If you’re looking for programs in Colorado, check out our blog here.
Key takeaways
These 15 programs span research internships, clinical healthcare, mathematics, cybersecurity, computer science, music performance, and business, so students across a wide range of interests can find a relevant free option.
Several programs offer stipends or wages in addition to being free, including the Child Health Research Internship ($4,400 stipend), Medical Career Collaborative (Colorado minimum wage), and NIST SHIP, making them closer to paid workforce experiences.
Many programs are open to out-of-state or fully remote participants, including MITES Semester, NASA GL4HS, Girls Who Code Pathways, Columbia SEM, Veritas AI, and the Lumiere Research Inclusion Foundation.
Some programs provide tangible academic benefits beyond the summer, including college credit (CSU BIF, CSU NEF, CSU Business Summit), scholarship eligibility (CSU Business Summit up to $2,500), and conference travel funding (Child Health Research Internship, NASA GL4HS top teams).
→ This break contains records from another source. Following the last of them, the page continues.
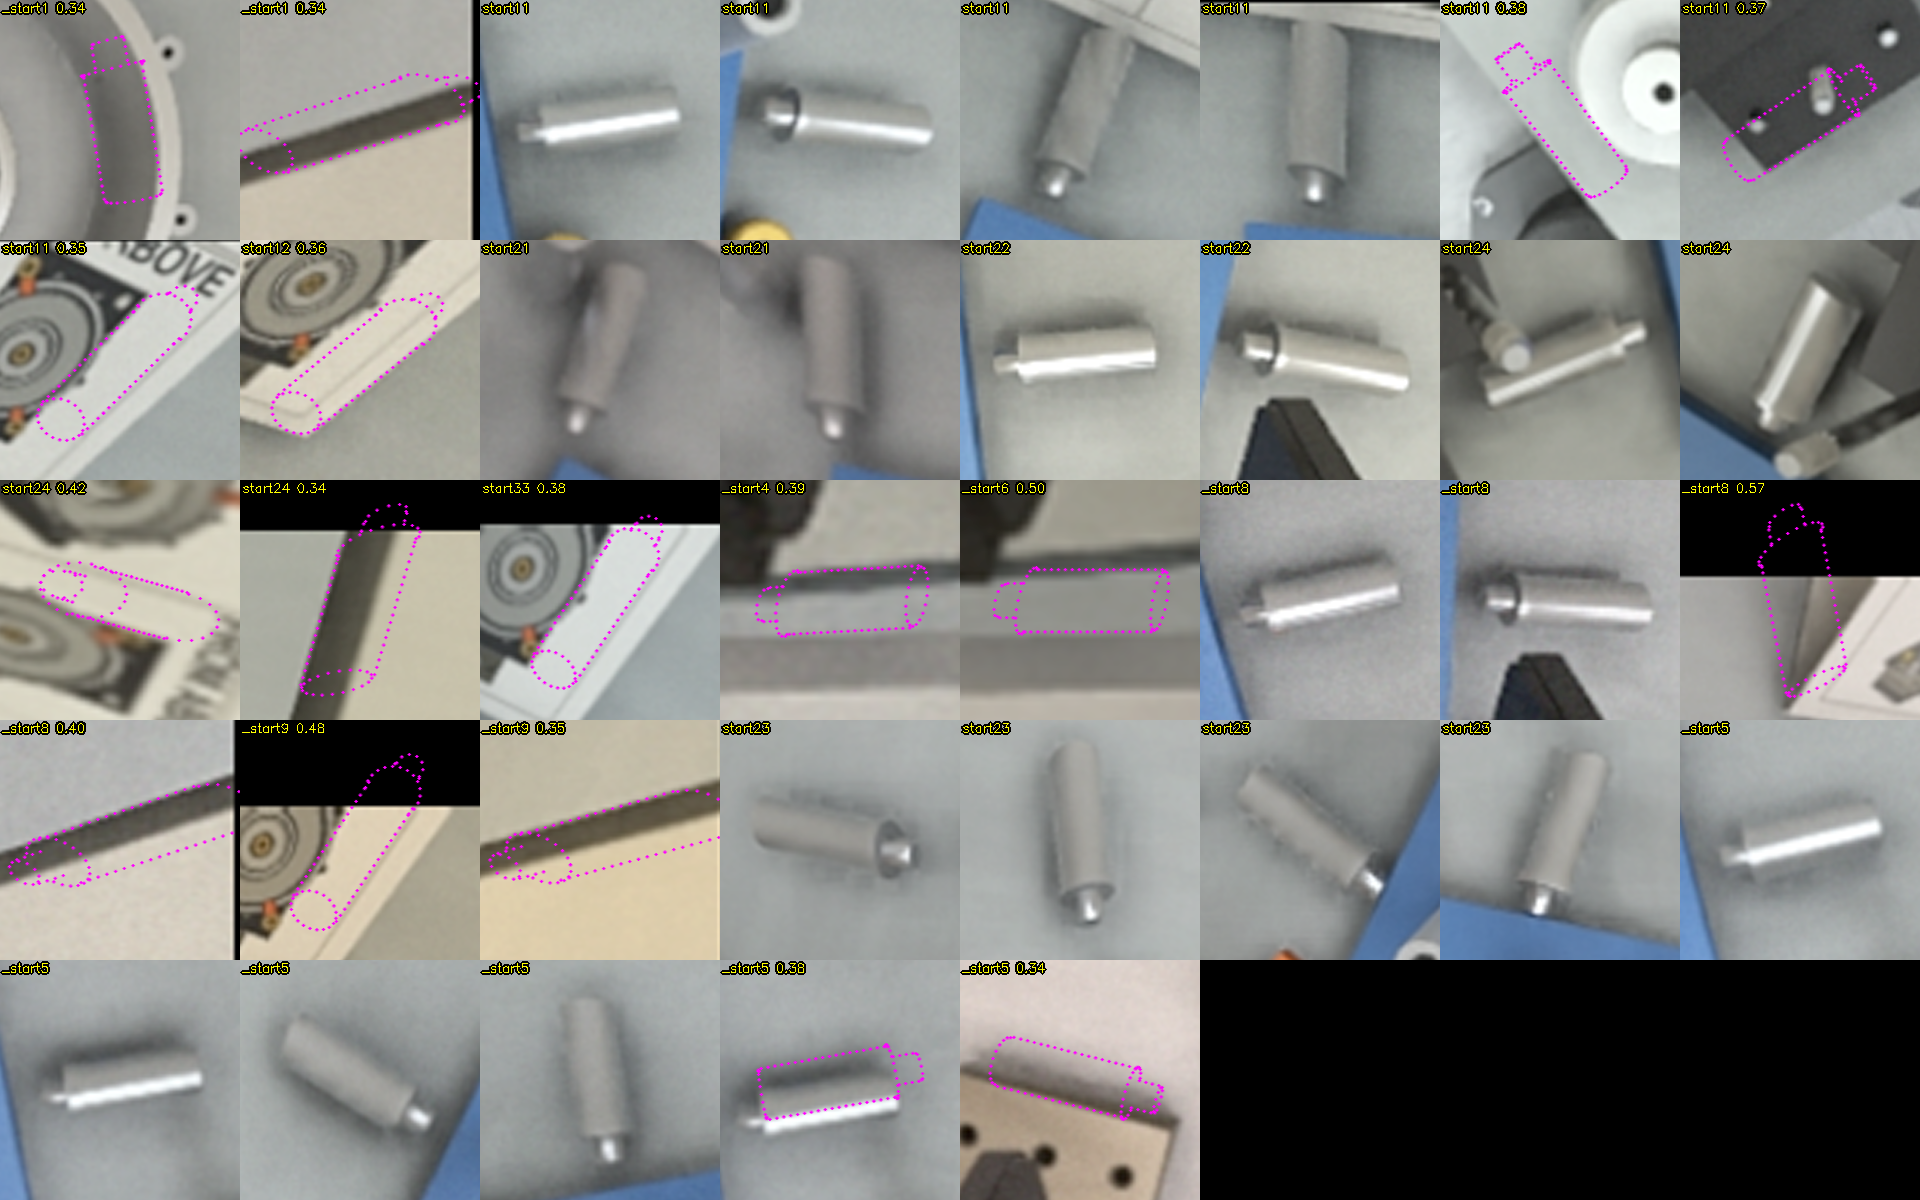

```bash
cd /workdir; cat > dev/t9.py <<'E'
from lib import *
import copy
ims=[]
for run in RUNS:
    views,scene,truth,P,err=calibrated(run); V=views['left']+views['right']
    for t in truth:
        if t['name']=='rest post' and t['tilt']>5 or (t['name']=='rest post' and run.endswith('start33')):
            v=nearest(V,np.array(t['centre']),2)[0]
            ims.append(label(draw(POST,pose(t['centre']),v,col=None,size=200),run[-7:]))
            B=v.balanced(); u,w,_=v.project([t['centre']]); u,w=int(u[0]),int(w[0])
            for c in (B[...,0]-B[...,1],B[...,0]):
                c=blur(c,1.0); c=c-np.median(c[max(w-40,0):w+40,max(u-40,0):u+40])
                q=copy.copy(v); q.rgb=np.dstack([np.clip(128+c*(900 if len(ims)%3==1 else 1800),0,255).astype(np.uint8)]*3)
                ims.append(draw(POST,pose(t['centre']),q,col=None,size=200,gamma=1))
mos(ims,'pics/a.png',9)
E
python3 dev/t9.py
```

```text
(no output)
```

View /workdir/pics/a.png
Application deadlines range from January to June, with several programs, such as GoGetMath, Sphinx Performance Academy, and Denver Museum of Nature and Science Teen Science Scholars, posting deadlines on a rolling basis without fixed dates.
1. NIST Summer High School Internship Program (SHIP)
Location: NIST Boulder Campus, Boulder, CO
Cost: Free
Acceptance rate: Not specified
Dates: June 22 – August 7
Application deadline: January 26
Eligibility: U.S. citizens who are current high school juniors and seniors with a minimum 3.0 GPA, and living within 50 miles of the Boulder, CO NIST campus
The National Institute of Standards and Technology houses six working research laboratories covering topics such as AI, quantum physics, cybersecurity, materials science, and forensic science, and SHIP places students in one of them for seven weeks alongside career scientists and engineers. Your specific research problem and mentor depend on which laboratory accepts you, and projects vary significantly in the technical skills they draw on, ranging from computer programming and data analysis to chemistry and electronics. Past participants have published findings in scientific journals alongside their mentors, worked on deep learning approaches to crystal structure classification, and explored spectroscopy in space-related applications. A background in Python, physics, or computer programming is useful, though students with different starting points come through the program and get matched to projects accordingly.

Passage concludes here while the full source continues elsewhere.